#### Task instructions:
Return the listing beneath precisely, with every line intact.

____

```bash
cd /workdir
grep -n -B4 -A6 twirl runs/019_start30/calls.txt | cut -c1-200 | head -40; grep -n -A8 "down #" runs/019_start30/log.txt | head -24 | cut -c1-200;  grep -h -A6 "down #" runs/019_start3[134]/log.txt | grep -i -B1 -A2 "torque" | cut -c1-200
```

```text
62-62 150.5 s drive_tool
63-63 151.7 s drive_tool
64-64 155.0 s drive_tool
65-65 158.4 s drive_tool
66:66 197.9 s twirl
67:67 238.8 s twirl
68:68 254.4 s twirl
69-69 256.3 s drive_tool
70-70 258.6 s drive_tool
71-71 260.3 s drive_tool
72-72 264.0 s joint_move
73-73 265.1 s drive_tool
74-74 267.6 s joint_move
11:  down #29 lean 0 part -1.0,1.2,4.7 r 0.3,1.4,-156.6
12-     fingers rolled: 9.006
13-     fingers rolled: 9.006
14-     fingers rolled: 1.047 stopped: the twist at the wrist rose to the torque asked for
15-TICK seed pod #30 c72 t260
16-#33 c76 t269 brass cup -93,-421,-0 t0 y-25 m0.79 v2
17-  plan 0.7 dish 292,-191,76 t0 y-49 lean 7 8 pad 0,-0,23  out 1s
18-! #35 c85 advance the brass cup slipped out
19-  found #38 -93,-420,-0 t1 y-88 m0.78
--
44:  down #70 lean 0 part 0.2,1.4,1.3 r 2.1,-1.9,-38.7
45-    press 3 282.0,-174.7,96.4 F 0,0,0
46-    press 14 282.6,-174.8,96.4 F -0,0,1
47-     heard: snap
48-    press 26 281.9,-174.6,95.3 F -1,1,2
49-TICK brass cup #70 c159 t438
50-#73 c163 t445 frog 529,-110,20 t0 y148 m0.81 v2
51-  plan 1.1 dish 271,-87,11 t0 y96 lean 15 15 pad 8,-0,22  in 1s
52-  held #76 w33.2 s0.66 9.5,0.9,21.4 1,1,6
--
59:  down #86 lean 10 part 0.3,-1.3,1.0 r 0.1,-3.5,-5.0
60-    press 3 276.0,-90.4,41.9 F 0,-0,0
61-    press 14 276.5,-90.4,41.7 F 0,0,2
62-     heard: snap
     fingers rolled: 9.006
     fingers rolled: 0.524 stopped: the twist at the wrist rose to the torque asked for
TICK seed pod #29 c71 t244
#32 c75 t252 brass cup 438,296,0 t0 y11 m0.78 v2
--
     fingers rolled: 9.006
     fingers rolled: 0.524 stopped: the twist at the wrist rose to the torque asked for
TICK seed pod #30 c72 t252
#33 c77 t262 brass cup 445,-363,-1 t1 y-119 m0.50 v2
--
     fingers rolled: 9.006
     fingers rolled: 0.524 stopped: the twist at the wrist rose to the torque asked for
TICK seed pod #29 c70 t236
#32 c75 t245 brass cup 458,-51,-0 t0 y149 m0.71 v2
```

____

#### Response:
```bash
cd /workdir
grep -n -B4 -A6 twirl runs/019_start30/calls.txt | cut -c1-200 | head -40; grep -n -A8 "down #" runs/019_start30/log.txt | head -24 | cut -c1-200;  grep -h -A6 "down #" runs/019_start3[134]/log.txt | grep -i -B1 -A2 "torque" | cut -c1-200
```

```text
62-62 150.5 s drive_tool
63-63 151.7 s drive_tool
64-64 155.0 s drive_tool
65-65 158.4 s drive_tool
66:66 197.9 s twirl
67:67 238.8 s twirl
68:68 254.4 s twirl
69-69 256.3 s drive_tool
70-70 258.6 s drive_tool
71-71 260.3 s drive_tool
72-72 264.0 s joint_move
73-73 265.1 s drive_tool
74-74 267.6 s joint_move
11:  down #29 lean 0 part -1.0,1.2,4.7 r 0.3,1.4,-156.6
12-     fingers rolled: 9.006
13-     fingers rolled: 9.006
14-     fingers rolled: 1.047 stopped: the twist at the wrist rose to the torque asked for
15-TICK seed pod #30 c72 t260
16-#33 c76 t269 brass cup -93,-421,-0 t0 y-25 m0.79 v2
17-  plan 0.7 dish 292,-191,76 t0 y-49 lean 7 8 pad 0,-0,23  out 1s
18-! #35 c85 advance the brass cup slipped out
19-  found #38 -93,-420,-0 t1 y-88 m0.78
--
44:  down #70 lean 0 part 0.2,1.4,1.3 r 2.1,-1.9,-38.7
45-    press 3 282.0,-174.7,96.4 F 0,0,0
46-    press 14 282.6,-174.8,96.4 F -0,0,1
47-     heard: snap
48-    press 26 281.9,-174.6,95.3 F -1,1,2
49-TICK brass cup #70 c159 t438
50-#73 c163 t445 frog 529,-110,20 t0 y148 m0.81 v2
51-  plan 1.1 dish 271,-87,11 t0 y96 lean 15 15 pad 8,-0,22  in 1s
52-  held #76 w33.2 s0.66 9.5,0.9,21.4 1,1,6
--
59:  down #86 lean 10 part 0.3,-1.3,1.0 r 0.1,-3.5,-5.0
60-    press 3 276.0,-90.4,41.9 F 0,-0,0
61-    press 14 276.5,-90.4,41.7 F 0,0,2
62-     heard: snap
     fingers rolled: 9.006
     fingers rolled: 0.524 stopped: the twist at the wrist rose to the torque asked for
TICK seed pod #29 c71 t244
#32 c75 t252 brass cup 438,296,0 t0 y11 m0.78 v2
--
     fingers rolled: 9.006
     fingers rolled: 0.524 stopped: the twist at the wrist rose to the torque asked for
TICK seed pod #30 c72 t252
#33 c77 t262 brass cup 445,-363,-1 t1 y-119 m0.50 v2
--
     fingers rolled: 9.006
     fingers rolled: 0.524 stopped: the twist at the wrist rose to the torque asked for
TICK seed pod #29 c70 t236
#32 c75 t245 brass cup 458,-51,-0 t0 y149 m0.71 v2
```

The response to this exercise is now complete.